‘Boot camps’ open to help small cities compete for infrastructure grants

Billions of dollars in competitive grants will become available to local governments from last year’s bipartisan infrastructure law. Will small and medium-sized cities get their fair share?

Historically, larger cities have enjoyed advantages of possessing the know-how and staff bandwidth to apply. To level the playing field, the Local Infrastructure Hub, a national program founded this spring by numerous philanthropies and city-support organizations, is offering a series of at least 30 “boot camps” over the next two years to help officials navigate the grantmaking process and complete strong applications. The National League of Cities will lead the training.

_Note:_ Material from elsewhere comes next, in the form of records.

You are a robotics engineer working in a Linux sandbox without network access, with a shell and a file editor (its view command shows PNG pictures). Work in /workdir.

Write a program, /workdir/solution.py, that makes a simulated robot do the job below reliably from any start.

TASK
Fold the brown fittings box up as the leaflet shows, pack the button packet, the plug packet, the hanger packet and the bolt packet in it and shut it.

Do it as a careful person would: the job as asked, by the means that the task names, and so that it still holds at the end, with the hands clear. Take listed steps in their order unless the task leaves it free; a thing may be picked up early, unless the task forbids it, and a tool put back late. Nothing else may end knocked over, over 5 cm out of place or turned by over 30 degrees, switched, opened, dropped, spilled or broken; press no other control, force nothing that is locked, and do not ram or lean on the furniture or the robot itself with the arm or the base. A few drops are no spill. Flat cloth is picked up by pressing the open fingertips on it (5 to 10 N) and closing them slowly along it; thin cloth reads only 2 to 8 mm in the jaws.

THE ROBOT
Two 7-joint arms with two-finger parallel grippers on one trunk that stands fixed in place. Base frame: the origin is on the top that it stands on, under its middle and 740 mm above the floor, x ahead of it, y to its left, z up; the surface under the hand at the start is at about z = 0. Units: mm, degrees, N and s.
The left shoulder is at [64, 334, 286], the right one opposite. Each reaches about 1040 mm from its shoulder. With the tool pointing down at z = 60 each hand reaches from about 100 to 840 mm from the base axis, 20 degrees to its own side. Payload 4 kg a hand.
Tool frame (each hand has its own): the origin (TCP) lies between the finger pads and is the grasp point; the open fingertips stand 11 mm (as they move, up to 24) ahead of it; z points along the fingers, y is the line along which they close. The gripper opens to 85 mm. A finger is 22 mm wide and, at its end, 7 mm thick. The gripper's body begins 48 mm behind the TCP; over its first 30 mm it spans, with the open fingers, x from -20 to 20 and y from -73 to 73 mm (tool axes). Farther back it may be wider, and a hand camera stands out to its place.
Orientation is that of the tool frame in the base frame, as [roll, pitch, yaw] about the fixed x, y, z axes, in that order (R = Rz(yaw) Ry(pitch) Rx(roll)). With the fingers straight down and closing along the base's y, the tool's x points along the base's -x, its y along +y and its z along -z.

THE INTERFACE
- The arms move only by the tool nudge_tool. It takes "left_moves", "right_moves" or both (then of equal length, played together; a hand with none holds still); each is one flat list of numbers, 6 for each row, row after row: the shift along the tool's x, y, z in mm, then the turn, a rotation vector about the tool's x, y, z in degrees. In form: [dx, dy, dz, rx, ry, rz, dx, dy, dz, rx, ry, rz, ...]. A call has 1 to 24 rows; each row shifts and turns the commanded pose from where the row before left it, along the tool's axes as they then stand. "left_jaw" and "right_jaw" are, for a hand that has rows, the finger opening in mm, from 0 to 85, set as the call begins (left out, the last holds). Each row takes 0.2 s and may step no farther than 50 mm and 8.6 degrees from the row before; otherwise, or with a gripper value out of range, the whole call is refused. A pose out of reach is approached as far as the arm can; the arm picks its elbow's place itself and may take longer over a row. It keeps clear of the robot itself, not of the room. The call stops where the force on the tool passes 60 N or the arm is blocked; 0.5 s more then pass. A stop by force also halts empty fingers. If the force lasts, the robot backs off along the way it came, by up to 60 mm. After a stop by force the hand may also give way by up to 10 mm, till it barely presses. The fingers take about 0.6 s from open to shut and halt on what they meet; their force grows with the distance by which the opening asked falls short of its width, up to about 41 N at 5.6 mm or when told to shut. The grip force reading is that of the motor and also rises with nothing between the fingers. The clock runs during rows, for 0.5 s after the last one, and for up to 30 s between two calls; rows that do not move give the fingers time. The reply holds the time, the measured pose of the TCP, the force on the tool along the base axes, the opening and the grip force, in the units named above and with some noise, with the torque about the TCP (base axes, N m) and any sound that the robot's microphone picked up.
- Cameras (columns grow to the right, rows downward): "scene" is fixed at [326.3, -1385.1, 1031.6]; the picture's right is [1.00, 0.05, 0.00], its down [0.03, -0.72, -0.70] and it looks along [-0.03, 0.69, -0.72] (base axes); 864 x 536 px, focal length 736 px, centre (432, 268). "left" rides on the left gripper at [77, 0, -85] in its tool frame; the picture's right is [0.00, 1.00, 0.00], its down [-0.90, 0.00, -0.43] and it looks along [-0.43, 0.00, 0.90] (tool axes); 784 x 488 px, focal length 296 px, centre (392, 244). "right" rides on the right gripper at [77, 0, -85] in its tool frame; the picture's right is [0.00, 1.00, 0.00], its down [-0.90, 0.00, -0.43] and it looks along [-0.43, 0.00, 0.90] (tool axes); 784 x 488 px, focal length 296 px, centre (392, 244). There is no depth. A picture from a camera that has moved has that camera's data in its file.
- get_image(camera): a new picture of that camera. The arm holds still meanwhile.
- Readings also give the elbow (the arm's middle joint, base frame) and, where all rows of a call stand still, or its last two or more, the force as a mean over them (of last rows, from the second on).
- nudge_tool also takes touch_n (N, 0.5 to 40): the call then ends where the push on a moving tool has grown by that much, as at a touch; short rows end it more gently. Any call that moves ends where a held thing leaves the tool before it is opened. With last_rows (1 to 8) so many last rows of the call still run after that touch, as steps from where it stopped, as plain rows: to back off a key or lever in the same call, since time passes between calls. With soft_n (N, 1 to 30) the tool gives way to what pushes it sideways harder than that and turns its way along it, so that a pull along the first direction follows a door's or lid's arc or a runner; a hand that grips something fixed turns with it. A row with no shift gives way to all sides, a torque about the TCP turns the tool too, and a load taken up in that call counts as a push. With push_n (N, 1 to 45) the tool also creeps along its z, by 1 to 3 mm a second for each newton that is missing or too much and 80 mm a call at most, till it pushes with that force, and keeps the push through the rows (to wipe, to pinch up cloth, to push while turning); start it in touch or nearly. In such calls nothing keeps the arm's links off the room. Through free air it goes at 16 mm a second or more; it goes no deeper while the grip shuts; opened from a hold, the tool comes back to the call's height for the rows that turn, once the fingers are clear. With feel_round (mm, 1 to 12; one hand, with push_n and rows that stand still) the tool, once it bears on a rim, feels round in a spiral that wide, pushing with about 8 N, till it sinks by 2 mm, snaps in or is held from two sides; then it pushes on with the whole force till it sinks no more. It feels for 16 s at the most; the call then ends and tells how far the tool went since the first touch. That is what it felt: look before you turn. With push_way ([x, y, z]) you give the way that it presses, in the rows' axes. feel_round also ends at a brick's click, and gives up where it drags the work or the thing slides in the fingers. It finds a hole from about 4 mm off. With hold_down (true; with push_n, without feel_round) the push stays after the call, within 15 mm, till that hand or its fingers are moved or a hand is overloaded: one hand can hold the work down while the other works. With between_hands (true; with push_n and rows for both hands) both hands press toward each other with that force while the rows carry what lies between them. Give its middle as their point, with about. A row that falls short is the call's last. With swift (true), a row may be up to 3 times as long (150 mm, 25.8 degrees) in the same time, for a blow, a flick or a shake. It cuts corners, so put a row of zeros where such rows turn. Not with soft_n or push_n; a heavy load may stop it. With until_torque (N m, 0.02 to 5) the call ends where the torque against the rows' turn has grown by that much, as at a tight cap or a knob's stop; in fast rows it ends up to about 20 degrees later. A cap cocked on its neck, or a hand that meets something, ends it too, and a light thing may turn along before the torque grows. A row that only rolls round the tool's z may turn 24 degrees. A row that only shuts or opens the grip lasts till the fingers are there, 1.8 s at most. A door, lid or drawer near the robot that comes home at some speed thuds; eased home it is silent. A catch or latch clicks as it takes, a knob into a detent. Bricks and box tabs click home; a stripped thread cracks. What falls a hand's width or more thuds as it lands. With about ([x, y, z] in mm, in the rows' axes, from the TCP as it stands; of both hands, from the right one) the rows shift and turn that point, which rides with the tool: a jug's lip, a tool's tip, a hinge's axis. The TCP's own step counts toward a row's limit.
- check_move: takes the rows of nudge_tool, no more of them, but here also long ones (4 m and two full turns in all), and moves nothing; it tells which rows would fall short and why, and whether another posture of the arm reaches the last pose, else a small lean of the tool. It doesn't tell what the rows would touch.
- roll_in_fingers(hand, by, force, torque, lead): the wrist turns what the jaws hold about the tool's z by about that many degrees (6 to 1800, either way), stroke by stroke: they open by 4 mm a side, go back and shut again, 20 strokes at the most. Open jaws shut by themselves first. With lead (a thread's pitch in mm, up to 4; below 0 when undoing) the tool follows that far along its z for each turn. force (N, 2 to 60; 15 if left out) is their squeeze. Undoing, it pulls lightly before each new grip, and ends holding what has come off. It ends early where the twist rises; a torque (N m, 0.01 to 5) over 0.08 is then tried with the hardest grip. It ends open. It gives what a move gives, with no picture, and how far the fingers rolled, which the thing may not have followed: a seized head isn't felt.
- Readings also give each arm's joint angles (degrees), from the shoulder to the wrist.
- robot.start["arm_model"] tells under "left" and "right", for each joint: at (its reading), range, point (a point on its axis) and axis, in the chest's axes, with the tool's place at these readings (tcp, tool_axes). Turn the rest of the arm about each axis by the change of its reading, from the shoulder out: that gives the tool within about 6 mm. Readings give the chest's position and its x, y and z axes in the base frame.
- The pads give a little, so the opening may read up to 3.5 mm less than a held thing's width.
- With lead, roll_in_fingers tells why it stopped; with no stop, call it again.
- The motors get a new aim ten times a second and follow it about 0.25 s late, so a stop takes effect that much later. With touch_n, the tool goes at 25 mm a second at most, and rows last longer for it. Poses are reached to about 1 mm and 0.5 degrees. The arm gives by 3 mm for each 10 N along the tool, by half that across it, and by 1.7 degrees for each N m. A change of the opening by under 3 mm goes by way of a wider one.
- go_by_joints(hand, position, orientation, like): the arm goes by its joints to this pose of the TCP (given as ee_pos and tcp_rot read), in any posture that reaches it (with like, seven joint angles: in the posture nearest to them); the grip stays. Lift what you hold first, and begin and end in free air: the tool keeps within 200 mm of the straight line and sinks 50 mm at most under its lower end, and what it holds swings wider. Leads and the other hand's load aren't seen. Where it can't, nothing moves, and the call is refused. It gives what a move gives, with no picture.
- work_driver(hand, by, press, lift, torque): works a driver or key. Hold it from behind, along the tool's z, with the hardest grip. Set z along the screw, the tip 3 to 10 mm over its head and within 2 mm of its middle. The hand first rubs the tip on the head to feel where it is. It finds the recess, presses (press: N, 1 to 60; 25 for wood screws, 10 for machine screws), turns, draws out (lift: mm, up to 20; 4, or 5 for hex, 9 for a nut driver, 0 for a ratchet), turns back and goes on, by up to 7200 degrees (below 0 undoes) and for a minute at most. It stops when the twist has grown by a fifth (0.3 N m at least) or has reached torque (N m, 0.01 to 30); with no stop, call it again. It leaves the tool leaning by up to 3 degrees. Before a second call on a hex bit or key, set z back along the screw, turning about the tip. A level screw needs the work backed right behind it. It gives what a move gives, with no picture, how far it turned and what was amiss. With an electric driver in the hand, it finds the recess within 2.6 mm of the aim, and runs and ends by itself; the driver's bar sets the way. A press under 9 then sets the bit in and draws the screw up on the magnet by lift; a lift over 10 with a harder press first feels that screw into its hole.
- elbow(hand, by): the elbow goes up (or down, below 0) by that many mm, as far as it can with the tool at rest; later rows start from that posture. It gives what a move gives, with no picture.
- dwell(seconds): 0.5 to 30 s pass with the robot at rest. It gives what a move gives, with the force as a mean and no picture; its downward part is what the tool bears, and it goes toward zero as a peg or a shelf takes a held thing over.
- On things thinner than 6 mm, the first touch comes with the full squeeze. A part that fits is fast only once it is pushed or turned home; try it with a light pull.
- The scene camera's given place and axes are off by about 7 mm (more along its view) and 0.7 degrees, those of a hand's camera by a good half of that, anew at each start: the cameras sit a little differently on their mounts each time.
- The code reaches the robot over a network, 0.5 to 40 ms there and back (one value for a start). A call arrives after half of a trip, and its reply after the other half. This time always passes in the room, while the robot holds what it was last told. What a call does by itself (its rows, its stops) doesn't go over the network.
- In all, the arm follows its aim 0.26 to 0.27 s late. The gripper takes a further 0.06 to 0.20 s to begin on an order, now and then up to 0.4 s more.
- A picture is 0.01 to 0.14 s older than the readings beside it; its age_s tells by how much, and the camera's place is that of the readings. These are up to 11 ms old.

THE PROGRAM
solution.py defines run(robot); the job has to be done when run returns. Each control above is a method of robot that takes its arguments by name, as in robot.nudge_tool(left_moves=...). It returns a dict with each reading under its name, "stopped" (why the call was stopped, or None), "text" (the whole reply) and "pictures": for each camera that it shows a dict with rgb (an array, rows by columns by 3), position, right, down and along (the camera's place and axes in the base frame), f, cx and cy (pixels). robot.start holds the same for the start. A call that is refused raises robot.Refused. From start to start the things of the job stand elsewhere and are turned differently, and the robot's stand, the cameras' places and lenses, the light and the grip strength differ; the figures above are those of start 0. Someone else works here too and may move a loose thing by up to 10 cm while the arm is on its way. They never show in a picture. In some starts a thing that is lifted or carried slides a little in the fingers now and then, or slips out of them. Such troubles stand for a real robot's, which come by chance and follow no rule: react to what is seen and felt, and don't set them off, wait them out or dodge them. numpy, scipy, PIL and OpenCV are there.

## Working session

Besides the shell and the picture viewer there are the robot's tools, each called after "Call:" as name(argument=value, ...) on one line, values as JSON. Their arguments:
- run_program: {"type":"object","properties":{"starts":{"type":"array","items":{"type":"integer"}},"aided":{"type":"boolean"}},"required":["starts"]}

Applications are open through August for the first round, which starts in September. Officials from municipalities of 150,000 people or smaller can apply. The $10 million supporting the technical assistance initiative is about one-fifth of the total funds the five philanthropies contributed to start the Local Infrastructure Hub. 

NLC found that many smaller communities don’t apply for federal grants due to a lack of resources. According to NLC’s announcement, the program will emphasize “helping communities understand federal priorities, such as equity and sustainability, and then incorporate them and other desired outcomes into submissions.”

The two-week online courses are free. “We built a model curriculum that walks a city through the process of creating highly competitive applications,” said Robert Blaine, senior executive for NLC’s Institute for Youth Education & Families, who is leading the program. The classes will work much “like an online degree program,” Blaine explained.

Each course will consist of three modules. First, participants will hear from experts to get them thinking about the topic and matters such as budgeting. Then participants will gather online in small group sessions. Finally, the hub will provide “office hours,” where participants can ask questions and get advice and feedback, Blaine said.

A major problem for communities in making grant applications is lack of data and data analysts on staff, according to Blaine. The class will show officials how to use NLC’s databank, which provides data broken down by census tract. “Now a team can look at not just what happens in a city, but by census tract across their communities. They can see pockets of disinvestments [and design grant applications] using the data in order to create the biggest impact for people in those communities,” Blaine said.

Very small cities also have the option to band together into a municipal league and apply for a shared grant. 

Initial boot camps will focus on grants being offered by the Federal Emergency Management Agency’s Building Resilient Infrastructure and Communities program and Flood Mitigation Assistance program, the Department of Transportation’s Charging and Fueling Infrastructure program and Strengthening Mobility and Revolutionizing Transportation program, and the Department of Energy’s Energy Efficiency and Conservation Block Grant program.